The BMR of a grounded ice sheet has not previously been observed or calculated at the precision and daily resolution presented here. We find that the BMR beneath our field location on Store Glacier is two orders of magnitude higher than previous estimates of 0.10 m ⋅y⁻¹ derived from airborne radio echo sounding profiles and attributed to high geothermal heat flux in the central Greenland interior (27). To understand why our BMR is so much higher than previous estimates, we quantified the most widely recognized sources and sinks of basal heat in our study area. As an initial analysis (see breakdown in Materials and Methods and Eq. 1), we included heat sourced from the geothermal heat flux (0.06 W ⋅m⁻²) and frictional heat (0.9 W ⋅m⁻² to 2.6 W ⋅m⁻², depending on sliding speed and basal shear stress) and an upward conductive heat loss into the ice base (-0.060 W ⋅m⁻²) (Fig. 3B). Contemporaneous in situ measurements of basal conditions in boreholes drilled to the ice base next to the ApRES (32) enabled all of these contributions to be constrained by direct observations (Materials and Methods), with the exception of geothermal heat flux, which was inferred from crustal thickness (35). This initial heat budget analysis accounts for basal melting of 0.12 mm ⋅d⁻¹ to 0.30 mm ⋅d⁻¹ (Fig. 3B), which is two orders of magnitude lower than the radar-derived BMR (Fig. 1C).

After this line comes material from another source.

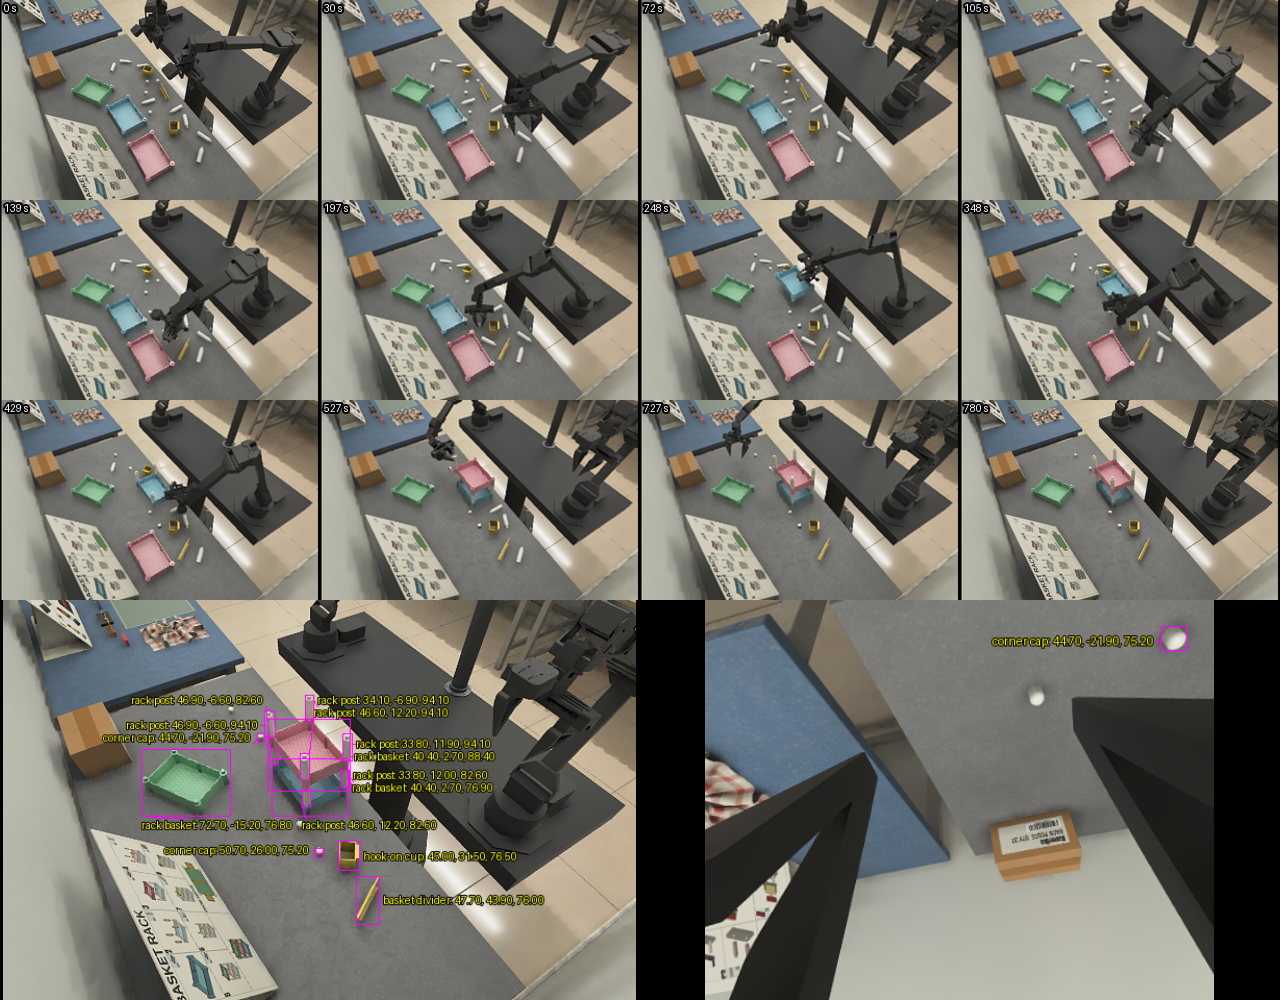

Using an enthalpy-based formulation to include additional heat stemming from liquid water in basal ice supplied only another 0.29 W ⋅m⁻² (Fig. 3B, Eqs. 4 and 5, Materials and Methods).

Fig. 3.

Sources and sinks of energy and BMR estimates. (A) Theoretical BMRs at S30 derived from estimates of heat lost by conduction into basal ice and sourced from geothermal heat flux, friction along ice base, enthalpy, and viscous heat dissipation when surface water is routed along the bed. (B) Magnification of A to illustrate small magnitude of contributions other than viscous heat dissipation. (C) Corresponding measurements of BMRs from ApRES.

Viscous Energy Dissipation in the Basal Drainage System.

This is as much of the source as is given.